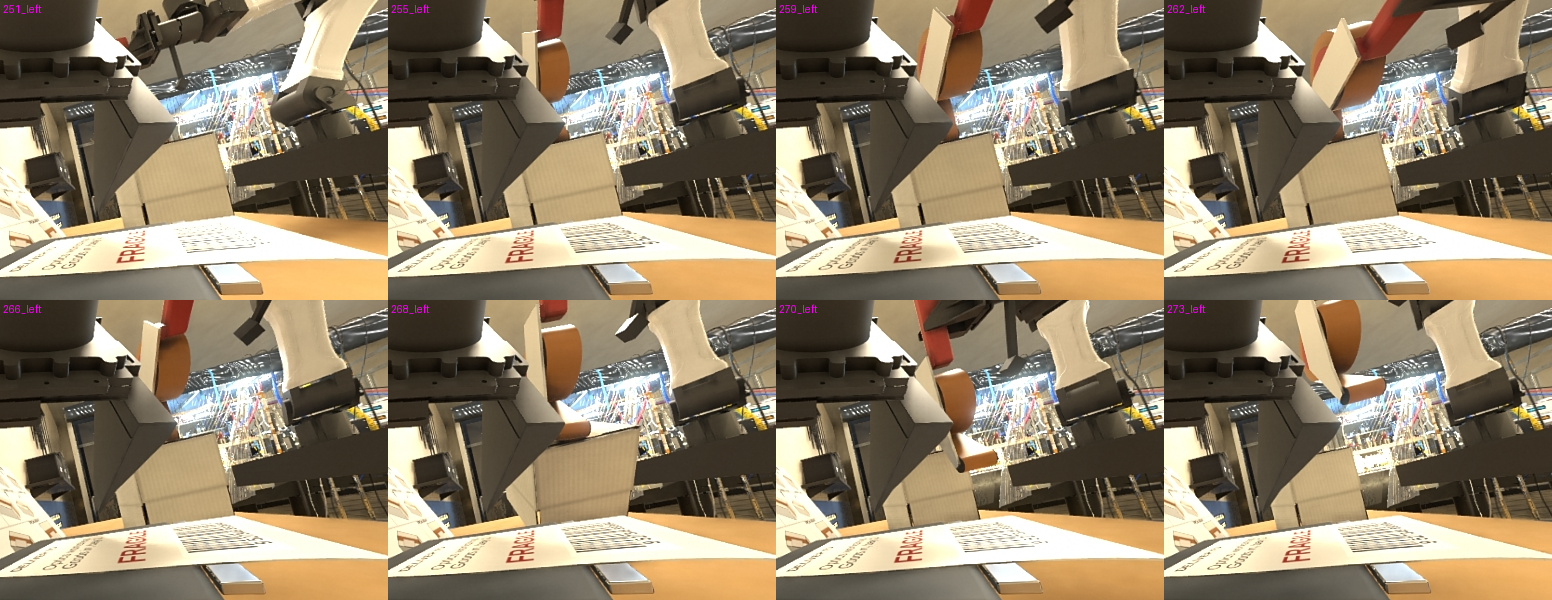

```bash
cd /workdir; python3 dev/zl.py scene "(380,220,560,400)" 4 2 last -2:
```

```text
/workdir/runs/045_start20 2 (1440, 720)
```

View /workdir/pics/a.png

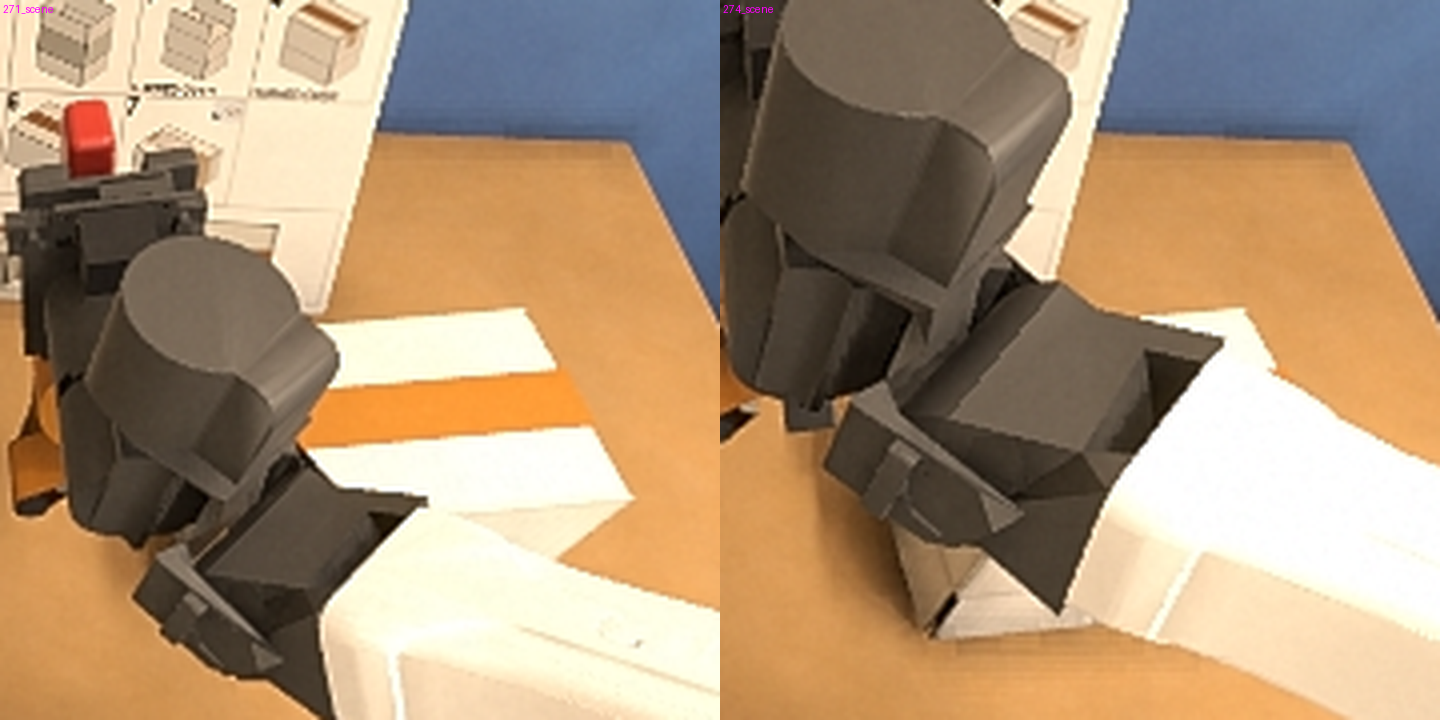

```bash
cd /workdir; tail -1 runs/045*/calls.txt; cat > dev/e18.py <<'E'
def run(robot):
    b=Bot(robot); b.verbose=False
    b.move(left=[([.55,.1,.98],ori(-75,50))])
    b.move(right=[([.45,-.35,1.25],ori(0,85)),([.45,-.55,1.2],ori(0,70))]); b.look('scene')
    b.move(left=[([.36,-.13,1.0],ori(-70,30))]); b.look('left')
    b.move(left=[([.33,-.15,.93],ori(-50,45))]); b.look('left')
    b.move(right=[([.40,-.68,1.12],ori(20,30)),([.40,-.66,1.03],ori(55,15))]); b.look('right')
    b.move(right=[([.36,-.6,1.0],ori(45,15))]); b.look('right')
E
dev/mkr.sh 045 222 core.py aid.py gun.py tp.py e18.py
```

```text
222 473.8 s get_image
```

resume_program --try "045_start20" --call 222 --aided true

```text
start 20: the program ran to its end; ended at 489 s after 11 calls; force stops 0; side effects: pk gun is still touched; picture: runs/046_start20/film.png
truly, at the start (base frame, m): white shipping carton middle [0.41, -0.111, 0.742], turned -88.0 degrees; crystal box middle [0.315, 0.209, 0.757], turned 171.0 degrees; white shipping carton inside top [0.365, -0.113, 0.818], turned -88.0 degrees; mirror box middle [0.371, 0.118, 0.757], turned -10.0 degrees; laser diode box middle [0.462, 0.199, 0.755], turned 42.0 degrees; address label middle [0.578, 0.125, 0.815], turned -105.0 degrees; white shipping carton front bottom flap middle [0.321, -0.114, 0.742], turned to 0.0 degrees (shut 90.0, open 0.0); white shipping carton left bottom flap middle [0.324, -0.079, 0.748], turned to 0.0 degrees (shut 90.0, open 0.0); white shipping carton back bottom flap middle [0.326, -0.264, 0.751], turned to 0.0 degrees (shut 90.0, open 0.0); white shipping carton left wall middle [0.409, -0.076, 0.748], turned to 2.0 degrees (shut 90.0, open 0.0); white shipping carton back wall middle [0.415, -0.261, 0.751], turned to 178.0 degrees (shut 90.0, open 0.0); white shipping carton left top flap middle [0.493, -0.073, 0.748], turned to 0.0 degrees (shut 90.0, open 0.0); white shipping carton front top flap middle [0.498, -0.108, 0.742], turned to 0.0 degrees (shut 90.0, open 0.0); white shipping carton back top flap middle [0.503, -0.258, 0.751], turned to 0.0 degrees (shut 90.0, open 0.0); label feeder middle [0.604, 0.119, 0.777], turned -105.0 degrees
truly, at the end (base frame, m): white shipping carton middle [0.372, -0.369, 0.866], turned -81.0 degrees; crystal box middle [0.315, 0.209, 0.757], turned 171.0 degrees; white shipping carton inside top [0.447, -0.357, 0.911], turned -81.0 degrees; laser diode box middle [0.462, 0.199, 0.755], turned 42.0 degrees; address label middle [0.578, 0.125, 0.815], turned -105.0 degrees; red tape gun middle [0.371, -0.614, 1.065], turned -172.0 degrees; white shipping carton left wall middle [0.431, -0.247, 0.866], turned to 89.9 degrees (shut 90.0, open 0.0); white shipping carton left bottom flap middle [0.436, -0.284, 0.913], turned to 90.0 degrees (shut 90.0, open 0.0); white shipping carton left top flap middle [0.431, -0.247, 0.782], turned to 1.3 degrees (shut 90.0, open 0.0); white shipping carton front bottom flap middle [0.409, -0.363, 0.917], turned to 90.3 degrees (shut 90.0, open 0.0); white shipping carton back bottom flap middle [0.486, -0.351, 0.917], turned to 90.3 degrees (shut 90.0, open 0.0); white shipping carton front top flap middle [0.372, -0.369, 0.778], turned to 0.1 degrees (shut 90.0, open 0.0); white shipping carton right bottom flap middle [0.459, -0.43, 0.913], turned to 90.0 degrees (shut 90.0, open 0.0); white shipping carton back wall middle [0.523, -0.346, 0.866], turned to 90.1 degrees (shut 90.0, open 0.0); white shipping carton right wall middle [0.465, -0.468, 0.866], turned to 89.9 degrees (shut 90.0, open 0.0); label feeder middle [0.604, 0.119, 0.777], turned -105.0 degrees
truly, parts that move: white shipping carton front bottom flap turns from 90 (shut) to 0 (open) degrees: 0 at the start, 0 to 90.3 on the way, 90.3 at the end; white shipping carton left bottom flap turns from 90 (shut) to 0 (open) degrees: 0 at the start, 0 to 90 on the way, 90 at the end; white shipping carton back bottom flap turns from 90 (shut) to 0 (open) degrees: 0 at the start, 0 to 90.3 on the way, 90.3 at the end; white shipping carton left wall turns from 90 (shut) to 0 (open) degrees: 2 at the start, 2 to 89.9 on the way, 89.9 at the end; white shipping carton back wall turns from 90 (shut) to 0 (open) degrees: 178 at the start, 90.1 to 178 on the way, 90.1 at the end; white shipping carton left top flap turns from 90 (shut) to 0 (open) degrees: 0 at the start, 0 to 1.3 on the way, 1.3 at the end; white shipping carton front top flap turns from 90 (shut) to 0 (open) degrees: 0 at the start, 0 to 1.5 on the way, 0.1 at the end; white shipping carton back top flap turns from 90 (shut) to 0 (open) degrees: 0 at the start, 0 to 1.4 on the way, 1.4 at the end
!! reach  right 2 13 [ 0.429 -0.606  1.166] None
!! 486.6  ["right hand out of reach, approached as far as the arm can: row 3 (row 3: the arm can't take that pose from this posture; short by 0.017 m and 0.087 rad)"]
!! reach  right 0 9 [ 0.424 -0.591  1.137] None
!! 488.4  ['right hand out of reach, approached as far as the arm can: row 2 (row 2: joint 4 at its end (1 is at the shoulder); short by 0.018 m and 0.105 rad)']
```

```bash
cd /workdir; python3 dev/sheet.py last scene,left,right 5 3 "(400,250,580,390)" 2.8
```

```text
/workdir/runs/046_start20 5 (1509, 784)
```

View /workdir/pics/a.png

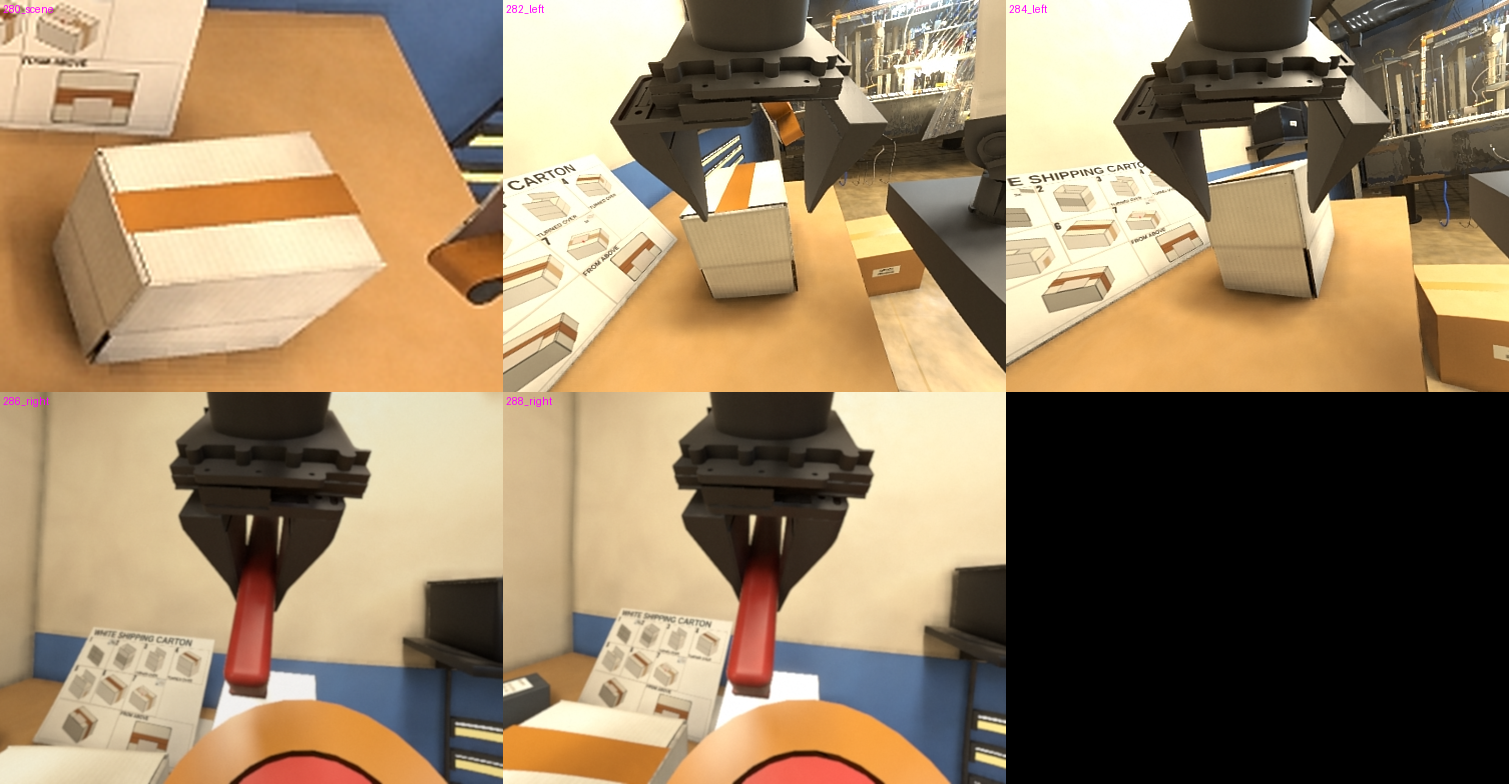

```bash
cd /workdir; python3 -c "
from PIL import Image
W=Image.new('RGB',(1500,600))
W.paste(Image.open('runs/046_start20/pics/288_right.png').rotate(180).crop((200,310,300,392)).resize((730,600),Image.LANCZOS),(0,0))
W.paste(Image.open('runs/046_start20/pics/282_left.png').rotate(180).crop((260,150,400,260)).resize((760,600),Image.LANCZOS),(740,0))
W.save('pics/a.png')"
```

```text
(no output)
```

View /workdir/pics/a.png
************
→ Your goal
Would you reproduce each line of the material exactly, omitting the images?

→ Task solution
```bash
cd /workdir; python3 dev/zl.py scene "(380,220,560,400)" 4 2 last -2:
```

```text
/workdir/runs/045_start20 2 (1440, 720)
```

View /workdir/pics/a.png


```bash
cd /workdir; tail -1 runs/045*/calls.txt; cat > dev/e18.py <<'E'
def run(robot):
    b=Bot(robot); b.verbose=False
    b.move(left=[([.55,.1,.98],ori(-75,50))])
    b.move(right=[([.45,-.35,1.25],ori(0,85)),([.45,-.55,1.2],ori(0,70))]); b.look('scene')
    b.move(left=[([.36,-.13,1.0],ori(-70,30))]); b.look('left')
    b.move(left=[([.33,-.15,.93],ori(-50,45))]); b.look('left')
    b.move(right=[([.40,-.68,1.12],ori(20,30)),([.40,-.66,1.03],ori(55,15))]); b.look('right')
    b.move(right=[([.36,-.6,1.0],ori(45,15))]); b.look('right')
E
dev/mkr.sh 045 222 core.py aid.py gun.py tp.py e18.py
```

```text
222 473.8 s get_image
```

resume_program --try "045_start20" --call 222 --aided true

```text
start 20: the program ran to its end; ended at 489 s after 11 calls; force stops 0; side effects: pk gun is still touched; picture: runs/046_start20/film.png
truly, at the start (base frame, m): white shipping carton middle [0.41, -0.111, 0.742], turned -88.0 degrees; crystal box middle [0.315, 0.209, 0.757], turned 171.0 degrees; white shipping carton inside top [0.365, -0.113, 0.818], turned -88.0 degrees; mirror box middle [0.371, 0.118, 0.757], turned -10.0 degrees; laser diode box middle [0.462, 0.199, 0.755], turned 42.0 degrees; address label middle [0.578, 0.125, 0.815], turned -105.0 degrees; white shipping carton front bottom flap middle [0.321, -0.114, 0.742], turned to 0.0 degrees (shut 90.0, open 0.0); white shipping carton left bottom flap middle [0.324, -0.079, 0.748], turned to 0.0 degrees (shut 90.0, open 0.0); white shipping carton back bottom flap middle [0.326, -0.264, 0.751], turned to 0.0 degrees (shut 90.0, open 0.0); white shipping carton left wall middle [0.409, -0.076, 0.748], turned to 2.0 degrees (shut 90.0, open 0.0); white shipping carton back wall middle [0.415, -0.261, 0.751], turned to 178.0 degrees (shut 90.0, open 0.0); white shipping carton left top flap middle [0.493, -0.073, 0.748], turned to 0.0 degrees (shut 90.0, open 0.0); white shipping carton front top flap middle [0.498, -0.108, 0.742], turned to 0.0 degrees (shut 90.0, open 0.0); white shipping carton back top flap middle [0.503, -0.258, 0.751], turned to 0.0 degrees (shut 90.0, open 0.0); label feeder middle [0.604, 0.119, 0.777], turned -105.0 degrees
truly, at the end (base frame, m): white shipping carton middle [0.372, -0.369, 0.866], turned -81.0 degrees; crystal box middle [0.315, 0.209, 0.757], turned 171.0 degrees; white shipping carton inside top [0.447, -0.357, 0.911], turned -81.0 degrees; laser diode box middle [0.462, 0.199, 0.755], turned 42.0 degrees; address label middle [0.578, 0.125, 0.815], turned -105.0 degrees; red tape gun middle [0.371, -0.614, 1.065], turned -172.0 degrees; white shipping carton left wall middle [0.431, -0.247, 0.866], turned to 89.9 degrees (shut 90.0, open 0.0); white shipping carton left bottom flap middle [0.436, -0.284, 0.913], turned to 90.0 degrees (shut 90.0, open 0.0); white shipping carton left top flap middle [0.431, -0.247, 0.782], turned to 1.3 degrees (shut 90.0, open 0.0); white shipping carton front bottom flap middle [0.409, -0.363, 0.917], turned to 90.3 degrees (shut 90.0, open 0.0); white shipping carton back bottom flap middle [0.486, -0.351, 0.917], turned to 90.3 degrees (shut 90.0, open 0.0); white shipping carton front top flap middle [0.372, -0.369, 0.778], turned to 0.1 degrees (shut 90.0, open 0.0); white shipping carton right bottom flap middle [0.459, -0.43, 0.913], turned to 90.0 degrees (shut 90.0, open 0.0); white shipping carton back wall middle [0.523, -0.346, 0.866], turned to 90.1 degrees (shut 90.0, open 0.0); white shipping carton right wall middle [0.465, -0.468, 0.866], turned to 89.9 degrees (shut 90.0, open 0.0); label feeder middle [0.604, 0.119, 0.777], turned -105.0 degrees
truly, parts that move: white shipping carton front bottom flap turns from 90 (shut) to 0 (open) degrees: 0 at the start, 0 to 90.3 on the way, 90.3 at the end; white shipping carton left bottom flap turns from 90 (shut) to 0 (open) degrees: 0 at the start, 0 to 90 on the way, 90 at the end; white shipping carton back bottom flap turns from 90 (shut) to 0 (open) degrees: 0 at the start, 0 to 90.3 on the way, 90.3 at the end; white shipping carton left wall turns from 90 (shut) to 0 (open) degrees: 2 at the start, 2 to 89.9 on the way, 89.9 at the end; white shipping carton back wall turns from 90 (shut) to 0 (open) degrees: 178 at the start, 90.1 to 178 on the way, 90.1 at the end; white shipping carton left top flap turns from 90 (shut) to 0 (open) degrees: 0 at the start, 0 to 1.3 on the way, 1.3 at the end; white shipping carton front top flap turns from 90 (shut) to 0 (open) degrees: 0 at the start, 0 to 1.5 on the way, 0.1 at the end; white shipping carton back top flap turns from 90 (shut) to 0 (open) degrees: 0 at the start, 0 to 1.4 on the way, 1.4 at the end
!! reach  right 2 13 [ 0.429 -0.606  1.166] None
!! 486.6  ["right hand out of reach, approached as far as the arm can: row 3 (row 3: the arm can't take that pose from this posture; short by 0.017 m and 0.087 rad)"]
!! reach  right 0 9 [ 0.424 -0.591  1.137] None
!! 488.4  ['right hand out of reach, approached as far as the arm can: row 2 (row 2: joint 4 at its end (1 is at the shoulder); short by 0.018 m and 0.105 rad)']
```

```bash
cd /workdir; python3 dev/sheet.py last scene,left,right 5 3 "(400,250,580,390)" 2.8
```

```text
/workdir/runs/046_start20 5 (1509, 784)
```

View /workdir/pics/a.png


```bash
cd /workdir; python3 -c "
from PIL import Image
W=Image.new('RGB',(1500,600))
W.paste(Image.open('runs/046_start20/pics/288_right.png').rotate(180).crop((200,310,300,392)).resize((730,600),Image.LANCZOS),(0,0))
W.paste(Image.open('runs/046_start20/pics/282_left.png').rotate(180).crop((260,150,400,260)).resize((760,600),Image.LANCZOS),(740,0))
W.save('pics/a.png')"
```

```text
(no output)
```

View /workdir/pics/a.png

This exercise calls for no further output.